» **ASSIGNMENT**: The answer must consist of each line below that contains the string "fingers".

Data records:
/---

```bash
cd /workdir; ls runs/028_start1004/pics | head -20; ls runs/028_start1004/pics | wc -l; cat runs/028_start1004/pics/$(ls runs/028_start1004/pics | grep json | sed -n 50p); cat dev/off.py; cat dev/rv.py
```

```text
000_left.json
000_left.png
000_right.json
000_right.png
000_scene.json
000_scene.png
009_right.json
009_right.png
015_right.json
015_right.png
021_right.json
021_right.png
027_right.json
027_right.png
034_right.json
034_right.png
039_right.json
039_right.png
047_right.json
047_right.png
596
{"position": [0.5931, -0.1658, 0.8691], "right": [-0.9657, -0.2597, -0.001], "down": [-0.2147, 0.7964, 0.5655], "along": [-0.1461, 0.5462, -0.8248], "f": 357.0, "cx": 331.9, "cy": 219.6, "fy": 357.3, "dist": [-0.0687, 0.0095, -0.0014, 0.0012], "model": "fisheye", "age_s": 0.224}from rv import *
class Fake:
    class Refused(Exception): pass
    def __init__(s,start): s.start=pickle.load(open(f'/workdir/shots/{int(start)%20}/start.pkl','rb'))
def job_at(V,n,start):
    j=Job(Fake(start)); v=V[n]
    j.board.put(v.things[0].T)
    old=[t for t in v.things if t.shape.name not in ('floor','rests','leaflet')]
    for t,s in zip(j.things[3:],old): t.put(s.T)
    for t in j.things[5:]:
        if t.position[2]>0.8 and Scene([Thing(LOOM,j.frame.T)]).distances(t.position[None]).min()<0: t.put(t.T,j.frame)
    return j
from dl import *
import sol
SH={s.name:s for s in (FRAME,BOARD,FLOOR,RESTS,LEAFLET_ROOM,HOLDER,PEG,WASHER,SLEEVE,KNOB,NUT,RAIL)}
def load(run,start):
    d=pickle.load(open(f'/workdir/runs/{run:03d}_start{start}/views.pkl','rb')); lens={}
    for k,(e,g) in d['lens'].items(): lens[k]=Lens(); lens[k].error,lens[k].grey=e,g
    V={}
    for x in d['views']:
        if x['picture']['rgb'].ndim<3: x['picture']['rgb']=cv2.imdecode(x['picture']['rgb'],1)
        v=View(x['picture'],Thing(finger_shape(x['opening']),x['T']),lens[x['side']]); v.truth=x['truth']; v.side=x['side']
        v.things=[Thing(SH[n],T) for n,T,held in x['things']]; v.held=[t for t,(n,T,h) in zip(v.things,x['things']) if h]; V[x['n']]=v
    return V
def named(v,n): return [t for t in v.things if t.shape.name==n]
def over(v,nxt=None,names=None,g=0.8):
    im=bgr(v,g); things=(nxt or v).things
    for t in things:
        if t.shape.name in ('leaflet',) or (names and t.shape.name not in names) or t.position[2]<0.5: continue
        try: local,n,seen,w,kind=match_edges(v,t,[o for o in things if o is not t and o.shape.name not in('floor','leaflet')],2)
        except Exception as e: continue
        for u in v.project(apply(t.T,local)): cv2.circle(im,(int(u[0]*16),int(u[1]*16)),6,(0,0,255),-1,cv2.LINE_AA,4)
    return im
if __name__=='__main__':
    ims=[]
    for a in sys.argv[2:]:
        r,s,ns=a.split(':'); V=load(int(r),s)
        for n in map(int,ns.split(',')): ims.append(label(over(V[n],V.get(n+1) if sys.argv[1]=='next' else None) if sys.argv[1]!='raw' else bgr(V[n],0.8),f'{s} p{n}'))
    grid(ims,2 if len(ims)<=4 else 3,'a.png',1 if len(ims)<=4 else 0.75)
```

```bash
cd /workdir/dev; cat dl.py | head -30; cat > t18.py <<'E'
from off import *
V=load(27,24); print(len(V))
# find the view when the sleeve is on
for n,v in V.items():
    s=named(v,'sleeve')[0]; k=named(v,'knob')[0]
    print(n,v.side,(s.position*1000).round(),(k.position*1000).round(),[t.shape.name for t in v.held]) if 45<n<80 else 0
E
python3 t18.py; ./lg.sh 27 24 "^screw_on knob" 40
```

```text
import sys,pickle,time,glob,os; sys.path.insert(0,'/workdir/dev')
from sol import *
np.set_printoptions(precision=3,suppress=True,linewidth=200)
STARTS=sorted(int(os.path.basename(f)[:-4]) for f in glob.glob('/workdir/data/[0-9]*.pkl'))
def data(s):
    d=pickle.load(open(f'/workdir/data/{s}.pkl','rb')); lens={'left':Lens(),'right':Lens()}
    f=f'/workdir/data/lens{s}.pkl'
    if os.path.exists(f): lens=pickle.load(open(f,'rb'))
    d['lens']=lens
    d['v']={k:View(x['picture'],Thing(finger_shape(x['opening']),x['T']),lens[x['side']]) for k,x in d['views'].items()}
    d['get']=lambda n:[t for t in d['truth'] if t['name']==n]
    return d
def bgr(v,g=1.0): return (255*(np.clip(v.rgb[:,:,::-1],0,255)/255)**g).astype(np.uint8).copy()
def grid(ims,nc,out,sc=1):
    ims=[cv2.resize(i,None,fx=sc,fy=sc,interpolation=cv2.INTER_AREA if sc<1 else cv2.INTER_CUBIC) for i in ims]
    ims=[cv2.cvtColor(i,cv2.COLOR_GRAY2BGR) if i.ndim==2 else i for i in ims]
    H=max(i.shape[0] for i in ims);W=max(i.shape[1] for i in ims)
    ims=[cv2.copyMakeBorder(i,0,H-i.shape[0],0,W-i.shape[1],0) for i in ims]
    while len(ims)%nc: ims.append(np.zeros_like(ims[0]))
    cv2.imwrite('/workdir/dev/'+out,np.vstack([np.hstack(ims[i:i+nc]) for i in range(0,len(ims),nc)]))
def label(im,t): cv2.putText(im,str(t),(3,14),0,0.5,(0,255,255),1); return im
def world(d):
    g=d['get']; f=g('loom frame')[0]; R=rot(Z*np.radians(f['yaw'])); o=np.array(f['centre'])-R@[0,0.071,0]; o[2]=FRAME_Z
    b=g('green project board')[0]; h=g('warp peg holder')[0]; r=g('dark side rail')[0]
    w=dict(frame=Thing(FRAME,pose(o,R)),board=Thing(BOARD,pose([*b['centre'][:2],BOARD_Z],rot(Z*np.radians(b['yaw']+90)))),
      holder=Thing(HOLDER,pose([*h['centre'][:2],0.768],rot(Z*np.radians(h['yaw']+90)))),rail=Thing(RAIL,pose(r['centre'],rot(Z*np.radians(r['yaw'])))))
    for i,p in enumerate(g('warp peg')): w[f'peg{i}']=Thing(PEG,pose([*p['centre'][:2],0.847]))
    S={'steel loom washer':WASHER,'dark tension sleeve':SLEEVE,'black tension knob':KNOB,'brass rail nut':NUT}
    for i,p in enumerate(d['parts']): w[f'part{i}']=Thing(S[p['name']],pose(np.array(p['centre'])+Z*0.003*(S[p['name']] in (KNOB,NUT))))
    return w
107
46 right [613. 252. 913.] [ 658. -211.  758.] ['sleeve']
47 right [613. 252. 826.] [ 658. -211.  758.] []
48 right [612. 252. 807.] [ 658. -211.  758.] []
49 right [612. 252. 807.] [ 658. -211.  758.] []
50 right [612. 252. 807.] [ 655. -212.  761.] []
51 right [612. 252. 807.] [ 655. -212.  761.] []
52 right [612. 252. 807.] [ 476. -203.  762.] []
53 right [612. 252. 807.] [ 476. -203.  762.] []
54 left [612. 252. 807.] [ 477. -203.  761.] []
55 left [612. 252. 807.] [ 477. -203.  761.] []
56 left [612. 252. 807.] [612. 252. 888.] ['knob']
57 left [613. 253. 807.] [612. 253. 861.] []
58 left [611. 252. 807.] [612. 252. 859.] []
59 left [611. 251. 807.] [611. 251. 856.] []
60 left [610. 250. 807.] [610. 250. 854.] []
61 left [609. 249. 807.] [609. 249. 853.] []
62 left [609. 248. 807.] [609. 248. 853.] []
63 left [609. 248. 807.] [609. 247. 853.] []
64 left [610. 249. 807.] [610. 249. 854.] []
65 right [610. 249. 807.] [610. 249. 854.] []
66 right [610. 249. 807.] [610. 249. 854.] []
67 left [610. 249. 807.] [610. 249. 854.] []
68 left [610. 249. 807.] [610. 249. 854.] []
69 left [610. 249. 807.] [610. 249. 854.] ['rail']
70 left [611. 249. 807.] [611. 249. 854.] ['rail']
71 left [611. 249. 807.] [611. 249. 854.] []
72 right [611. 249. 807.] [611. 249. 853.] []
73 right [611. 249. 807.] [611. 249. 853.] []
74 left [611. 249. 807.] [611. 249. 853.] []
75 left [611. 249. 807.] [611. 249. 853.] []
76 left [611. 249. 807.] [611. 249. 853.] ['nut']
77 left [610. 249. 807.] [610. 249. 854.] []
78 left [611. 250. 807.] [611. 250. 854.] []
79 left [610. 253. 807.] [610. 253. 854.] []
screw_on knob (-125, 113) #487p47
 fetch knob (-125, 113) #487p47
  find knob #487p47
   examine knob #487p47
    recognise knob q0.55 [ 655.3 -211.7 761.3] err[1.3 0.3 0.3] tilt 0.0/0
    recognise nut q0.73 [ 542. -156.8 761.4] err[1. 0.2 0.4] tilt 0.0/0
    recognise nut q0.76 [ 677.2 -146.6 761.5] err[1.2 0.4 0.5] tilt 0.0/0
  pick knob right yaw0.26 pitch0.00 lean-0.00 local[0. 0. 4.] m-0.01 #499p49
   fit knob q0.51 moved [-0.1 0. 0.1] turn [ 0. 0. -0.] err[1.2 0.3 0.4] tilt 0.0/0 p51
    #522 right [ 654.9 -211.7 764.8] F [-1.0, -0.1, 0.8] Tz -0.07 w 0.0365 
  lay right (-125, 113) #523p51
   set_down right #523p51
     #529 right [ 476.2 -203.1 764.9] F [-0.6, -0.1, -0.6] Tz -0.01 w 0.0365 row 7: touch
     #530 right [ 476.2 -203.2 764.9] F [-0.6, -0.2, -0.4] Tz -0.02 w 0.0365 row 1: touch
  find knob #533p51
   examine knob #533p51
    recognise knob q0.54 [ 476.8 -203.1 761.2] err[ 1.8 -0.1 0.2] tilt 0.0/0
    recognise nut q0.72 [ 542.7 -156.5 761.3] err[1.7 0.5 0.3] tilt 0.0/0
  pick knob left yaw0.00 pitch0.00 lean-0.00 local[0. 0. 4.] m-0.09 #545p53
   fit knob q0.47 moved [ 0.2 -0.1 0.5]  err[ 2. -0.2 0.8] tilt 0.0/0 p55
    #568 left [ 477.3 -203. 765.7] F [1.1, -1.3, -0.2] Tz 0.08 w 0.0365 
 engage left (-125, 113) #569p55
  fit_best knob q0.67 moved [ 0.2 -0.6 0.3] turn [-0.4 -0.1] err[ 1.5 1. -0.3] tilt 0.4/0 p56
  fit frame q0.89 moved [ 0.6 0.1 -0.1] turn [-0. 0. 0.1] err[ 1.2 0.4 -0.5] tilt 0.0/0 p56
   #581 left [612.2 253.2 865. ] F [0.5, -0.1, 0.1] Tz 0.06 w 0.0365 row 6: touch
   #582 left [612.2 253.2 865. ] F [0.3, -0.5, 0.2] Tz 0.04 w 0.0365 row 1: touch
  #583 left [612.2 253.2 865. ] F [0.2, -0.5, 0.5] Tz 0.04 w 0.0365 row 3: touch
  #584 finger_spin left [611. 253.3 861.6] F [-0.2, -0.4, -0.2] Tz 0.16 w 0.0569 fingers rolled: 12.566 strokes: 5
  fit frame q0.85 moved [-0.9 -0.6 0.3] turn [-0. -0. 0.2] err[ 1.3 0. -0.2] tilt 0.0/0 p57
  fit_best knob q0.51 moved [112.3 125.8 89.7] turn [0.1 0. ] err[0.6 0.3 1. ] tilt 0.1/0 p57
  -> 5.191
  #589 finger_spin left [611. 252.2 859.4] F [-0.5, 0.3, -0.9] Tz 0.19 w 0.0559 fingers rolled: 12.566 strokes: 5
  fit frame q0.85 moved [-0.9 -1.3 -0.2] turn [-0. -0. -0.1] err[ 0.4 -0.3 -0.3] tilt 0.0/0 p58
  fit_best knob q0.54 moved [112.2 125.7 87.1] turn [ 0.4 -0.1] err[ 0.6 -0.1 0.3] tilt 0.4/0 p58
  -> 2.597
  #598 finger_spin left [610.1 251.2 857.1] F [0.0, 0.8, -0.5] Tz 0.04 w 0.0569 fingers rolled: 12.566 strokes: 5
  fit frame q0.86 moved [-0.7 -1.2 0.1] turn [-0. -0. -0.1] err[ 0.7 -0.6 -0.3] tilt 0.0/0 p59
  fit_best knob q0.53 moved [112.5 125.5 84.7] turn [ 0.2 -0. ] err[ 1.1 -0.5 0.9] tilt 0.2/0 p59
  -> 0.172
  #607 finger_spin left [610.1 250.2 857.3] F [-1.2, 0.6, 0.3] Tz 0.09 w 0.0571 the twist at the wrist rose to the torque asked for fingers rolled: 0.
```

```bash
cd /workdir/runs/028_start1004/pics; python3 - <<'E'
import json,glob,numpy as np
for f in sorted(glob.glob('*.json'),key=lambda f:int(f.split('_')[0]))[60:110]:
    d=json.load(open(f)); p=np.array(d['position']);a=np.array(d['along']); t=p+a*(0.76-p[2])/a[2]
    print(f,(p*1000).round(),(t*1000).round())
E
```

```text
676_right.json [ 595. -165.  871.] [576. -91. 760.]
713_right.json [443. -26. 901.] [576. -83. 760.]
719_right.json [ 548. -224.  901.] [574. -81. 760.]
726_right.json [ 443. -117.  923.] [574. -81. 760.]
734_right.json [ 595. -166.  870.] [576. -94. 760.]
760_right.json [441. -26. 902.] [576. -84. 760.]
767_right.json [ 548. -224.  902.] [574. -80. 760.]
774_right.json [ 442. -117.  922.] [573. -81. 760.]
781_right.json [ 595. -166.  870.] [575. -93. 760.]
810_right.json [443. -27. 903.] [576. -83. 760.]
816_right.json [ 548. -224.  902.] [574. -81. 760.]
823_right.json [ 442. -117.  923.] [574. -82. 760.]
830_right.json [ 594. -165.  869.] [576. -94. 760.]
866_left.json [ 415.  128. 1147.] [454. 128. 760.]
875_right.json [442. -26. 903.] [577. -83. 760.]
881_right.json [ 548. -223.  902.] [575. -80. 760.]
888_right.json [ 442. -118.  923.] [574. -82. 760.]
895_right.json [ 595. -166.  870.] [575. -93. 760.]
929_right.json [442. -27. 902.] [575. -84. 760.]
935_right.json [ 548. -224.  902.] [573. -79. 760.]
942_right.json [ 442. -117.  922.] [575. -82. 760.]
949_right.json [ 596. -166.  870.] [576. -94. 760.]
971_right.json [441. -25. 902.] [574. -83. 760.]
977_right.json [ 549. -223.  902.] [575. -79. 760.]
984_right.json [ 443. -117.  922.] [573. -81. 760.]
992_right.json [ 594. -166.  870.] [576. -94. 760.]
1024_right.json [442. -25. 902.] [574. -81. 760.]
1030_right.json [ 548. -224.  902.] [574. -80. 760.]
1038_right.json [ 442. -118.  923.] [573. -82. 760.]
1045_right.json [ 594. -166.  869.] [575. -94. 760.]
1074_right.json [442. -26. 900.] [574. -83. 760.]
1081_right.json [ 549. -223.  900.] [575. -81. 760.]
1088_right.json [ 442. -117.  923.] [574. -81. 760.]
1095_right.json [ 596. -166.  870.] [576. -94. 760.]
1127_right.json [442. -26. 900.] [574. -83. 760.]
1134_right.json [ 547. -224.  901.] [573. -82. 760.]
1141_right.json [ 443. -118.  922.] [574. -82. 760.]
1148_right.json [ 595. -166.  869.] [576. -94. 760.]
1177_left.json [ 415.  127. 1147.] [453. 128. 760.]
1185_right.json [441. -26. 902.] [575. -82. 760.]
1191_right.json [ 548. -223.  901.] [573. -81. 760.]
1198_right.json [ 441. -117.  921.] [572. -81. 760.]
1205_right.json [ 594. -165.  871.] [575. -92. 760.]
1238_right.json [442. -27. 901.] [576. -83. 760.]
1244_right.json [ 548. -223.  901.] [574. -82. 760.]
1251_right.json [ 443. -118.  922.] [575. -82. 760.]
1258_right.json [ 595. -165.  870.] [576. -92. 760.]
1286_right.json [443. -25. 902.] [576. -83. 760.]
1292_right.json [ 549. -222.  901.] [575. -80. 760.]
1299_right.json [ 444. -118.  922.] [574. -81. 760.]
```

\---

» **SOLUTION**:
  #584 finger_spin left [611. 253.3 861.6] F [-0.2, -0.4, -0.2] Tz 0.16 w 0.0569 fingers rolled: 12.566 strokes: 5
  #589 finger_spin left [611. 252.2 859.4] F [-0.5, 0.3, -0.9] Tz 0.19 w 0.0559 fingers rolled: 12.566 strokes: 5
  #598 finger_spin left [610.1 251.2 857.1] F [0.0, 0.8, -0.5] Tz 0.04 w 0.0569 fingers rolled: 12.566 strokes: 5
  #607 finger_spin left [610.1 250.2 857.3] F [-1.2, 0.6, 0.3] Tz 0.09 w 0.0571 the twist at the wrist rose to the torque asked for fingers rolled: 0.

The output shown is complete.